Livin' in the material world . . .
The ol' Material Girl notwithstanding, i wish to discuss livin' in the immaterial world. A member started a thread a while back in which he (?) suggested that the computer and the world wide web had fundamentally altered the world by putting us in a situation in which there was more information available than could be reasonably dealt with. I disagreed, holding that the computer and the web simply accelerate the access to and dissemination of information. For those of you who spared yourselves the torture of reading my typically too long reply, my basic thesis is that the human experience in populated places has for millennia been that there is often, perhaps one would be justified in saying, usually, more information than an individual can reasonably be expected to assimilate. Computers and the web accelerate the process, but haven't created the profound change the author of the thread implied. Farmerman posted a reply about graduate students dealing with the vast amounts of "science" made available on the web, separating the wheat from the chaff as it were, trying to dispense with the junk science. My contention would be that junk science has always proliferated, and that prior to the advent of the web, one would simply require more time, and possibly a legion more of graduate students, to sort through the
paperasse. At the end of my post which i had put in before Farmerman's, i had said that the computer is just a toy, and it shouldn't be overrated. I still hold that view, but something our dear lapine friend, the Lovely Miss Lowan, posted, has made me reconsider the significance of the ‘puter and the web in such as concerns an aspect not brought up in that thread. Please understand that I'm not singling out our favorite wabbit here in order to pick on her-i love the Cunning Coney very dearly, and what she wrote set me thinking, smoke has poured from my ears ever since:
dlowan wrote: ...a prophet in her own land....never understood or appreciated...jokes not laughed at...witticisms incomprehensible to those around her...may as well go and make a pie of myself....trails off disconsolately.......

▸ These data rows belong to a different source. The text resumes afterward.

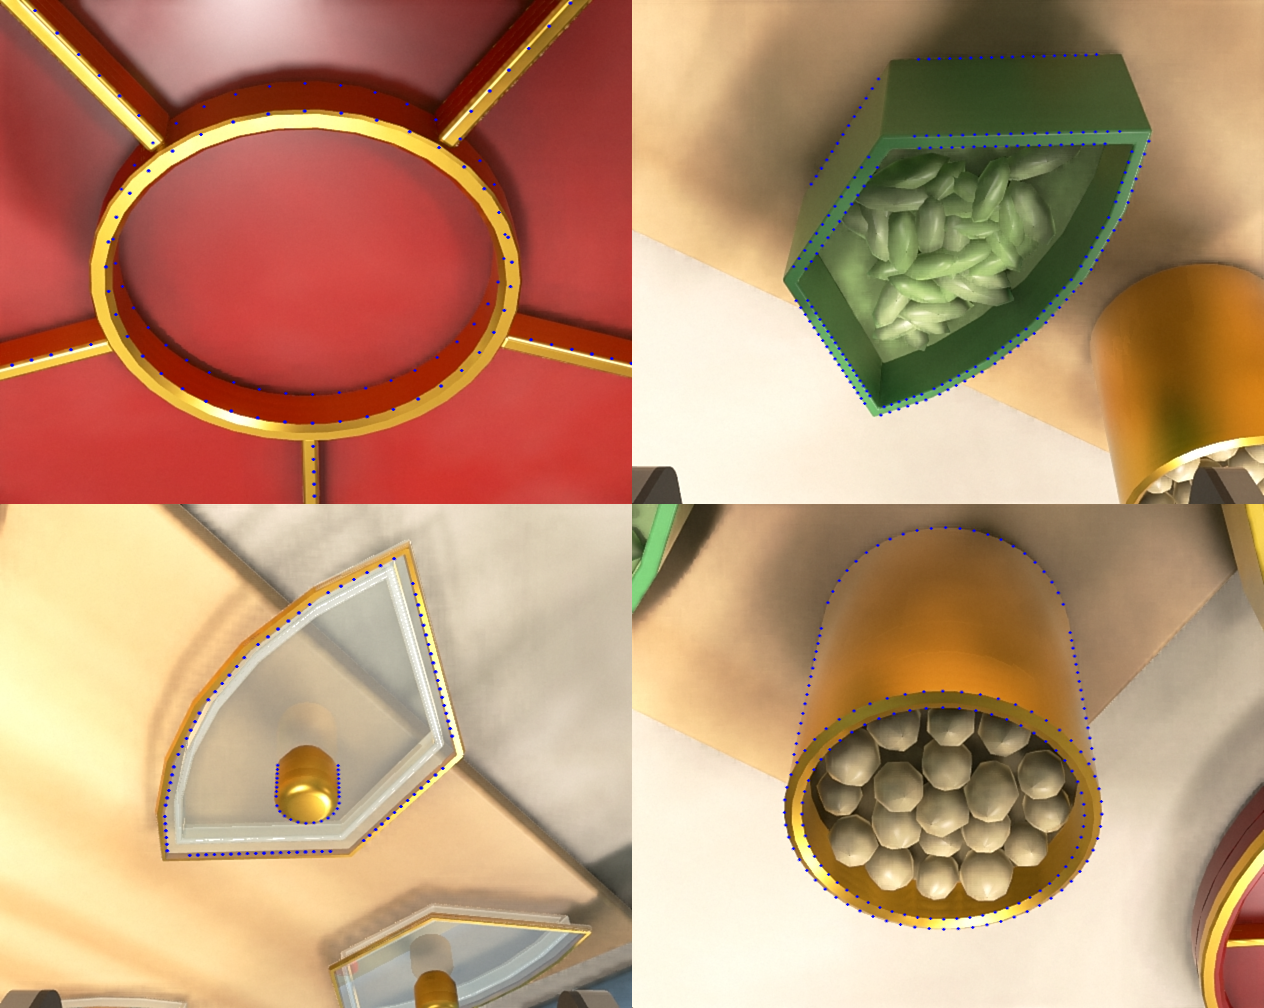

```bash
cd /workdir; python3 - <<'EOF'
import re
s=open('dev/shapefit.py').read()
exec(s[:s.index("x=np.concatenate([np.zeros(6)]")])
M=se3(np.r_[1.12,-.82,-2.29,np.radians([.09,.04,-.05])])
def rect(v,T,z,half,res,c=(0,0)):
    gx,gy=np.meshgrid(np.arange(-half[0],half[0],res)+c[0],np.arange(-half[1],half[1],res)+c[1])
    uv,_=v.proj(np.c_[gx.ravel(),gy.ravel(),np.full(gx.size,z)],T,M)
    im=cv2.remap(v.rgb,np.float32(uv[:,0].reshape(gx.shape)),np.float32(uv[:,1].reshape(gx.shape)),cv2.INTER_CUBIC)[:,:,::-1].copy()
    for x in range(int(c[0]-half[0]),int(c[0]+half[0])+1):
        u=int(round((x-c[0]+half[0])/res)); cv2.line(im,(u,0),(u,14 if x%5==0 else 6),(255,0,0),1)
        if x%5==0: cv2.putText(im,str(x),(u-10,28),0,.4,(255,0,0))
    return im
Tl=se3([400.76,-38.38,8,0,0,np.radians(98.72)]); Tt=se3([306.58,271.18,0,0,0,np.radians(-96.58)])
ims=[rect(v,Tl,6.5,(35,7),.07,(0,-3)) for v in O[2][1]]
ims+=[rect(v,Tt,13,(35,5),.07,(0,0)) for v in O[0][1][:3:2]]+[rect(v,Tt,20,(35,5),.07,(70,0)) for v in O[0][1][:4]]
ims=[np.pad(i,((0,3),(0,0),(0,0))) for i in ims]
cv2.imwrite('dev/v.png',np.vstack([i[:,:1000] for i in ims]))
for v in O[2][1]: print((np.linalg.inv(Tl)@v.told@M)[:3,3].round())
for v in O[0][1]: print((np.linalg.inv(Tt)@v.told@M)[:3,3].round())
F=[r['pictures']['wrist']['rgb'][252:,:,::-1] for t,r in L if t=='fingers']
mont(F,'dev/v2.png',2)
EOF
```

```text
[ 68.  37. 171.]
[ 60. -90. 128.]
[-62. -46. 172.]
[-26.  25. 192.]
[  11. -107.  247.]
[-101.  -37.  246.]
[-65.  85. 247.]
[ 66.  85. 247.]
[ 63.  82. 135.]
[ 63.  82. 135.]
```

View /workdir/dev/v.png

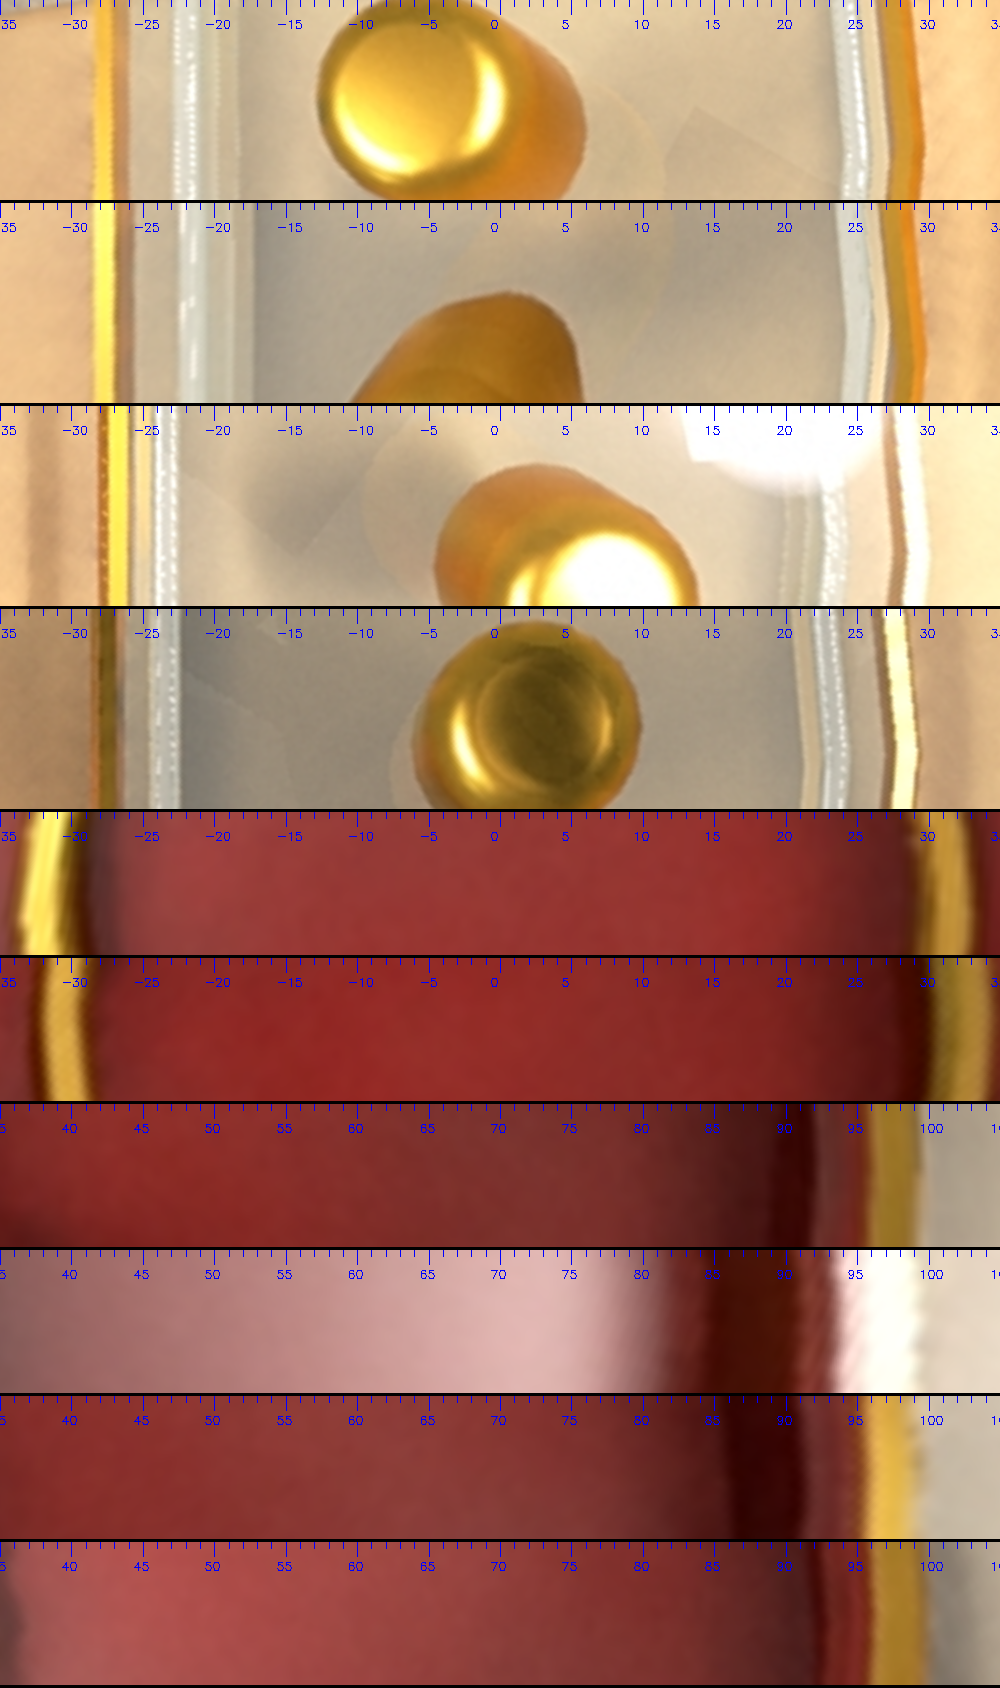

When the web began, we already had telegraph, telephones, radio and televison, and ubiquitous libraries-it was not so much of a sea change as the proliferation of printing presses more than five hundred years ago at the dawn of the "Information Age" . . . but the web creates something which conquers time and space as no other human innovation has ever done. The web creates community. Let us suppose a mythic board member living in Monkey's Eyebrow, Kentucky (i didn't make that up, check it out for yerself), conversant in latin, literature and lapine laciviousness, saddly lacking in community as her "witticisms [are] incomprehensible to those around her . . . " In an earlier age, she would be condemned to an intellectual aloneness that no amount of telephone or telegraph wire could conquer. But now, with the web, she can seek out those who will comprehend the wit, who will laugh at her jokes, who will understand and appreciate her. If she feels lonely, or is unwell, she can have the sympathy of friends of like mind, friends who will value her for her classical education and command of the language.
Let us leave the hypothetical member, and return to our Dear Rabbit. When she drags home in her evening, after her exhausting day, she can go on-line to greet and converse with those of us in North America for whom the day is adawning. This is the great power of the web, the marvelous innovation for which there is no precedent. As we sip our morning coffee and the wabbit puts her tired feet up, we can revel in the polished beauty of her witticisms which we find . . .
"dropping from the veils of morn to where the cricket sings . . ."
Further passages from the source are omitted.